Research suggests that the average guest gains around 7-10 pounds on a cruise. With thousands of guests per cruise, that’s a lot of food to cook to satiate the cravings of all. Cruise ship chef jobs demand a wide knowledge of culinary styles to cater to varied tastes and also offer folks on vacation a different experience from what they’re used to at home.

Generally, cruise ships have a main dining room and a buffet area that are complimentary for all passengers. But there are also a number of specialty restaurants, lounges, bars and cafes throughout the liner. The new Carnival Vista has around 29 dining spots across the ship, including two by celebrity chef Guy Fieri. Overall, the types of cuisines cruise ship chefs rustle up fall into one of the following categories:

Comfort food

Despite the many gourmet options often available on board, many guests – especially children – reach out for things they are familiar with. British guests might want bangers and mash, fish and chips, Welsh rarebits, Cornish pastries or sticky toffee pudding. The French look forward to onion soup, gratin dauphinois and croque monsieurs. US comfort food is favoured by many around the world – macaroni and cheese, apple pie, chocolate chip cookies, meat loaf, tuna casserole, fried chicken and stews. Ice cream, hamburgers, pizza, dumplings, sliders, pancakes, and others are popular as easy choices and grab-and-go meals.

All of these – including breads, pastry bases, ice creams, sauces and soups – are made from scratch on board the cruise ship, and as a chef, you could be responsible for any of these.

Specialty cuisine

Cruises offer a well-rounded experience, and while the ship is sailing, it is not uncommon for guests to go the extra mile and try out specialty cuisine to set their vacation apart from the rest. Cooking specialty cuisines often involves using rare ingredients and having a special skill set, so experience works in your favour. Gourmet ingredients used here include foie gras, caviar, stinky tofu, artisanal cheese and coffee, edible seaweed, truffles, certain types of mushrooms, and umeboshi.

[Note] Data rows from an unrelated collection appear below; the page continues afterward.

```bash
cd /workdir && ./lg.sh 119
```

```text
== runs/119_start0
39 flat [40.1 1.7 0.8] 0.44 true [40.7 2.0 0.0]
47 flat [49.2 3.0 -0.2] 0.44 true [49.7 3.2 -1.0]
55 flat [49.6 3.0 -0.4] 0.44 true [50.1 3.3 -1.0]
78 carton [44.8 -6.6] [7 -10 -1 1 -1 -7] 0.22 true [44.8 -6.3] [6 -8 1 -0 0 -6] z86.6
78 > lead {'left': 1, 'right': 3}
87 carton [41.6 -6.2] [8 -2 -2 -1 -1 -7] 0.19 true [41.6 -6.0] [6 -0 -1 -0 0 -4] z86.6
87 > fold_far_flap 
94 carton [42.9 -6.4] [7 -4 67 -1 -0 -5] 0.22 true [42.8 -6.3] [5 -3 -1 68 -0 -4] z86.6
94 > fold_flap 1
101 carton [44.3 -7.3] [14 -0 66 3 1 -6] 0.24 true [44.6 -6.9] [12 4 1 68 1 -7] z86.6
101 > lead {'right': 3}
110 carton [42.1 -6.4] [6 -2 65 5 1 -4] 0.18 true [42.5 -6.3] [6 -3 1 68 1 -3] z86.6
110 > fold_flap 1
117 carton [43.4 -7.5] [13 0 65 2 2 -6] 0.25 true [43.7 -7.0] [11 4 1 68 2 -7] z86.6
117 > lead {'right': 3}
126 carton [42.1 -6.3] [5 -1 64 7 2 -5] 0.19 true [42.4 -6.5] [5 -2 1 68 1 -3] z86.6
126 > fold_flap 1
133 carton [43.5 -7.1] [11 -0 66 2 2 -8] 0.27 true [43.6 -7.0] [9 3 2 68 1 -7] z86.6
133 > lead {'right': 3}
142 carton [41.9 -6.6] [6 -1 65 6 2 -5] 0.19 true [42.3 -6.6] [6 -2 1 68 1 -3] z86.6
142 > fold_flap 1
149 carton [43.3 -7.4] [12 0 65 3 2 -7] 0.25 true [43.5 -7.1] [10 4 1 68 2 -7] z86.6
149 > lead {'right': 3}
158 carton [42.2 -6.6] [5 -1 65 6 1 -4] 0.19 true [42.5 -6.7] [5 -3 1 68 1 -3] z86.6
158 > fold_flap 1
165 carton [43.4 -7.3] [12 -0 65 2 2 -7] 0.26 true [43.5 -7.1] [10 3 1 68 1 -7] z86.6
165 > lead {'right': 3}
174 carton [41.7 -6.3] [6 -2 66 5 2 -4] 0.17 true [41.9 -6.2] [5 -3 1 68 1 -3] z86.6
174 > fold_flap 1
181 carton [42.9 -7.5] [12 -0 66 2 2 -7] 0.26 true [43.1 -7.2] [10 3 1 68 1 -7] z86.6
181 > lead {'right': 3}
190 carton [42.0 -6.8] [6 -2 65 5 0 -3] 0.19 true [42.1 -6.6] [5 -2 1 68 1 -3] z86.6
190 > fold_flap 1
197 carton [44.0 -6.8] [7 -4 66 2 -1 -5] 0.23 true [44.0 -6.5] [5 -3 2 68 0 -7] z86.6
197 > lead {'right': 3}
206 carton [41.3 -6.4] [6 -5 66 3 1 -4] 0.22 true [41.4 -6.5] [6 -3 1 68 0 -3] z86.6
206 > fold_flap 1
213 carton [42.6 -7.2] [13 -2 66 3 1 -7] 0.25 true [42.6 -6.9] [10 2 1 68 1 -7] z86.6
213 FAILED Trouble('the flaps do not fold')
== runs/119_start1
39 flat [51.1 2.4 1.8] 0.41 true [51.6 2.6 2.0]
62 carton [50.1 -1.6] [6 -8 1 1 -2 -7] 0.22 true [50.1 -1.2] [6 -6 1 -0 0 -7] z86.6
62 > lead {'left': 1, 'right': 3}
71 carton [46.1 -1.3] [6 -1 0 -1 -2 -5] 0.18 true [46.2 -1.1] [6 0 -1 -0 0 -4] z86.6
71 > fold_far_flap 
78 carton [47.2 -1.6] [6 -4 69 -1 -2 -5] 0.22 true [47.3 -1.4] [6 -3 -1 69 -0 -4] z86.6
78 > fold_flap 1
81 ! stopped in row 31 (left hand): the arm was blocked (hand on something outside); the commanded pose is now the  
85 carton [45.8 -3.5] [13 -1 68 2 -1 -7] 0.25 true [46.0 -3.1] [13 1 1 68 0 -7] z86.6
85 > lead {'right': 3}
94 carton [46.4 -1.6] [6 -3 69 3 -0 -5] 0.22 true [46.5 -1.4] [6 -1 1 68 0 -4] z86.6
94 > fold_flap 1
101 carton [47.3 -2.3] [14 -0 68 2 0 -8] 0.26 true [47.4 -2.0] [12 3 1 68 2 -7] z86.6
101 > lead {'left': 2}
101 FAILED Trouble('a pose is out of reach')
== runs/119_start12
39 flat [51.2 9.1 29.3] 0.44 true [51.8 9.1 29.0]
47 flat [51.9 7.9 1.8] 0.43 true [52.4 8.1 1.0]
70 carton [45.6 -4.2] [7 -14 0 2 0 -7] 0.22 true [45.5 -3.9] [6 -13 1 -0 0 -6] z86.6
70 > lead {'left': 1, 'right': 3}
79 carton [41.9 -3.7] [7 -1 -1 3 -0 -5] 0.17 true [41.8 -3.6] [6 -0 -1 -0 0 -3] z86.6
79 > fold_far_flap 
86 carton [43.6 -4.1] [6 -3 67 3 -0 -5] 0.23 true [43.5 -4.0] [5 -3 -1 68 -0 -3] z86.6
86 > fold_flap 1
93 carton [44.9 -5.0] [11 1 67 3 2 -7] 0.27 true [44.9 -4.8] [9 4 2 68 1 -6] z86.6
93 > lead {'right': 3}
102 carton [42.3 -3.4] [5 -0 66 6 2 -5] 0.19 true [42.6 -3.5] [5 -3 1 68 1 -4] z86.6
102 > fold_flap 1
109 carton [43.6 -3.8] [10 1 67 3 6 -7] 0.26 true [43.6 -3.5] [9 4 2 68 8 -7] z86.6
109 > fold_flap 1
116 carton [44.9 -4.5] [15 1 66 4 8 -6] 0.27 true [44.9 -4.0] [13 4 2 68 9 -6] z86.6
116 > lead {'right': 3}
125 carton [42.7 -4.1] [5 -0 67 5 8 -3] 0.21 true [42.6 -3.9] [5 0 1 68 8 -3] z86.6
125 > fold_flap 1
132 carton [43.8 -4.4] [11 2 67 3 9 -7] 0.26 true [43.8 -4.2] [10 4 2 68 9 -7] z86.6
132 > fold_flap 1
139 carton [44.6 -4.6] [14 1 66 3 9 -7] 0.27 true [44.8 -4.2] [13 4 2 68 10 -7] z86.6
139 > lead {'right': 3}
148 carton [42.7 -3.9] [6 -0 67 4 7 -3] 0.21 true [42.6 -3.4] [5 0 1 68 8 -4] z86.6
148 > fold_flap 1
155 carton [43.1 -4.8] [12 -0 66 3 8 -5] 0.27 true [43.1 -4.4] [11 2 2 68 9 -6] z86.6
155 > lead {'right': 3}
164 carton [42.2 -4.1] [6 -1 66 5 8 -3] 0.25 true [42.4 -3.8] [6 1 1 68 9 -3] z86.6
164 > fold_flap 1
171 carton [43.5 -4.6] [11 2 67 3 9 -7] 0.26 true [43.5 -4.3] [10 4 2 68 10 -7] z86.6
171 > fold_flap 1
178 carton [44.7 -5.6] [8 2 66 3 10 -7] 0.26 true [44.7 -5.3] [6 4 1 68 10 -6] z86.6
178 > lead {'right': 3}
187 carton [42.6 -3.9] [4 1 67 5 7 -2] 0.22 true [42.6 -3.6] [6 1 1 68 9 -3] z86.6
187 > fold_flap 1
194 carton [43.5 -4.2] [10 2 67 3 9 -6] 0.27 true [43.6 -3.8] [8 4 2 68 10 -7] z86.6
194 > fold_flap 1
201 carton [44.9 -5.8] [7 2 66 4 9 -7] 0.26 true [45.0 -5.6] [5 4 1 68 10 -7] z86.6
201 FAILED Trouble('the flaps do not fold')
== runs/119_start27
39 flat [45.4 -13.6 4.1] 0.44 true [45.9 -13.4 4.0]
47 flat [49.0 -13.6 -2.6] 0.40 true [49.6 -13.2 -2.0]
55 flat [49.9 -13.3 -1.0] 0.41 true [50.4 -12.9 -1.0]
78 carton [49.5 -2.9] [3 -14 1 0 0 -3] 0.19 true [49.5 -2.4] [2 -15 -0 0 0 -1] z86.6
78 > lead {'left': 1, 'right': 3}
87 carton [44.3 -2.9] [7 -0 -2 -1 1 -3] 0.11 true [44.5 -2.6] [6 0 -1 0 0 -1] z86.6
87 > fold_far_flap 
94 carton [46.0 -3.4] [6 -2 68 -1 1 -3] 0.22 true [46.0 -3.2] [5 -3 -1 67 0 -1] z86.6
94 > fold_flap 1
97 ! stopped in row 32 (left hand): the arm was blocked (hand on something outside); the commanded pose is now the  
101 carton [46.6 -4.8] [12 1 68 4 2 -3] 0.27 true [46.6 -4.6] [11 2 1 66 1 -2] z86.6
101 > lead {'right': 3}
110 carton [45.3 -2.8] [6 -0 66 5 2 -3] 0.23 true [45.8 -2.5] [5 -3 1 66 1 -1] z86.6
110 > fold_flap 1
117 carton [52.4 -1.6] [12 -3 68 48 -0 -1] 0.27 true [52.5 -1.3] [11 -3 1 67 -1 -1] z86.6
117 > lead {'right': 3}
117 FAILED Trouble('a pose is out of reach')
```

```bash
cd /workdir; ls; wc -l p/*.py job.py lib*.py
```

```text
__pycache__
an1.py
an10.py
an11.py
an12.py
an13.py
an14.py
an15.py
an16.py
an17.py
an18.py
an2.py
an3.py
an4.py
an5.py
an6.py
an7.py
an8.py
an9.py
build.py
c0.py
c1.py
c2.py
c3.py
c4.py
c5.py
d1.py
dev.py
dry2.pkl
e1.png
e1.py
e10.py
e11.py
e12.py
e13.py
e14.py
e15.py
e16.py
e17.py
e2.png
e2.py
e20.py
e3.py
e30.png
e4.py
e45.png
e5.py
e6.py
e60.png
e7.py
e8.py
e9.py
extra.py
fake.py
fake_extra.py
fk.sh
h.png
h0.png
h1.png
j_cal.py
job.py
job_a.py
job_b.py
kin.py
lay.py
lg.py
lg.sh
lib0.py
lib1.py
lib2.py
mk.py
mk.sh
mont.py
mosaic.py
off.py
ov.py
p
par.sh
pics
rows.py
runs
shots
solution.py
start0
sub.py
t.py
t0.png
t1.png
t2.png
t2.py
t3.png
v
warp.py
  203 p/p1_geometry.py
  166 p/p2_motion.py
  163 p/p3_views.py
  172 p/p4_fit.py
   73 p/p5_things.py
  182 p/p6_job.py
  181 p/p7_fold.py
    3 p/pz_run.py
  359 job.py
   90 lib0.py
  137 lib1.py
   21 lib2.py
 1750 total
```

The Epicurean on P&O Cruises, for example, serves a range of delicate dishes, from chicken liver parfait with wood smoke and Spanish cured ham with Manchego cheese and olives, to loin of wild boar and salt marsh rack of lamb. Many are cooked using molecular gastronomy techniques and incorporate liquid nitrogen for special textural effects.

Regional tastes

Restaurants serving cuisines from around the world find their way on board. Asian tastes – Japanese, Thai and Korean – have long been a favourite, as have Italian and Spanish dishes. Indian food is now making inroads onto cruise lines as well.

Cruise ships also cook cuisines of the ports they stop at, offering trainee chefs a welcome insight into specific regional dishes and varied experience with every contract. Princess Cruises rustles up delicious Bahamian favourites including cracked conch shells, johnnycakes, souse and guava duff. Uniworld’s south of France tour sees dishes like daube provencal, bouillabaise, and iced Montélimar nougat parfait.

Guest requests

Now and then, as more people realise cruising is fun and do-able, cruise ship kitchens receive special requests from guests. These span the range from allergies to diets and even baby food. Companies differ in their policies of what is available to guests on board, but as competition increases, they widen their offerings to be more inclusive.

There might be requests to tweak certain dishes to suit special requirements, particularly when ordering room service. Food is generally required for vegetarian, vegan, low or no fat, low or no salt, lactose intolerant, dairy free, gluten- or wheat-free, low cholesterol, diabetic, kosher and halal diets, as well as allergies to certain ingredients.

In all cases, the more of a variety of food you cook as a cruise ship chef, the better your chances of moving forward in your career.